As Wenham (page 267-8) notes
‘...vv.11-12 forbid crooked dealings between equals, or at least between those capable of taking one another to law if they have a grievance, these verses [v.13-14] deal with exploitation of the weak who would not be able to seek such redress...The deaf and the blind...have no comeback against those who take advantage of their disabilities’
and Harrison (page 198)
‘Whereas handicapped persons in the ancient Near East tended to be exploited and abused, among the Israelites they were to be treated with consideration, since they bore the image of the God whom Israel was commanded to reverence’
However, North goes on to state (page 234) that
‘This case law also implicitly condemns all those who sit idly by when others publicly assault these defenseless people. We are required by God to become covenantal agents of those victimized people in our presence who are inherently incapable of defending themselves judicially...’
Though it’s not incorrect to say that it was the ‘common’ Israelite who was to uphold the precepts of the Law and enforce them by standing up as a witness when needed, it’s surely going too far to see an implicit statement of responsibility.
The entire contents of the Law required the application and enforcing of the Law - not just these two verses - and the nature of the Covenant was such that the nation was to be zealous for seeing to its observance.
Finally, North’s application of the verse concerning the blind man and its application to the work ethic previously discussed at length is extremely dubious. The legislation concerning the blind man is distinct from the verse that precedes it and should stand alone as a separate command rather than as a comment on the necessity to settle employment debts speedily.

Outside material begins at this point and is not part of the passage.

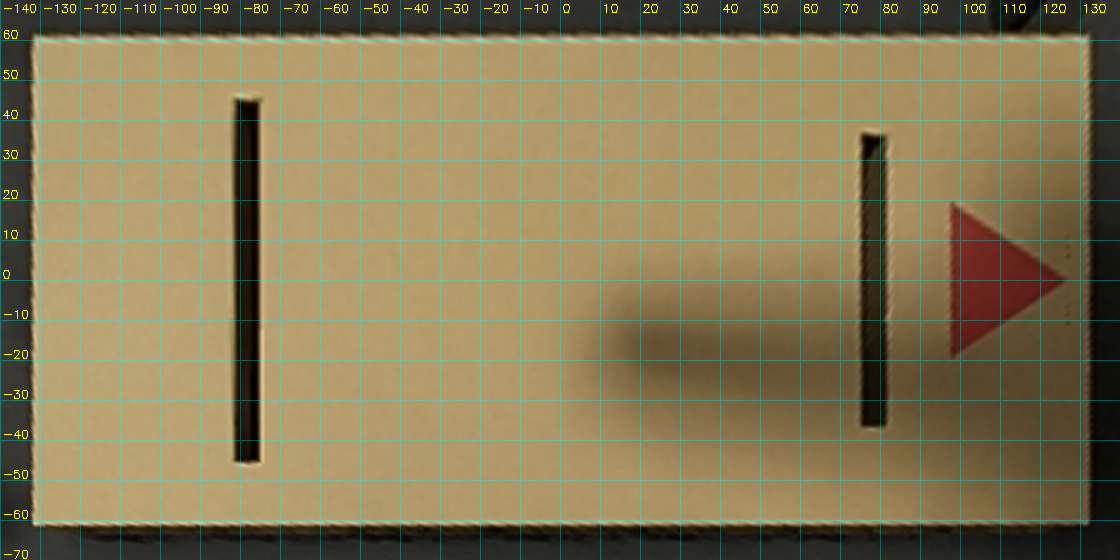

While it’s quite true that the common burden of both these verses is to protect the weaker within Israelite society, it’s unfair to take the mention of the blind man as a statement that the work ethic is again being referred to and that it should be referred to within this context and setting.
He writes (page 231)
‘The context of this law [tripping the blind] is the payment of wages...The case law of verse 14 means that the stronger party must not use another person’s inherent weakness in order to pay him less than a market wage. By implication, he must not cheat the illiterate man or the mentally retarded person’
North doesn’t similarly apply the legislation concerning the deaf man to the payment of wages but, if the blind is a direct reference and comment on the preceding verse, it should be.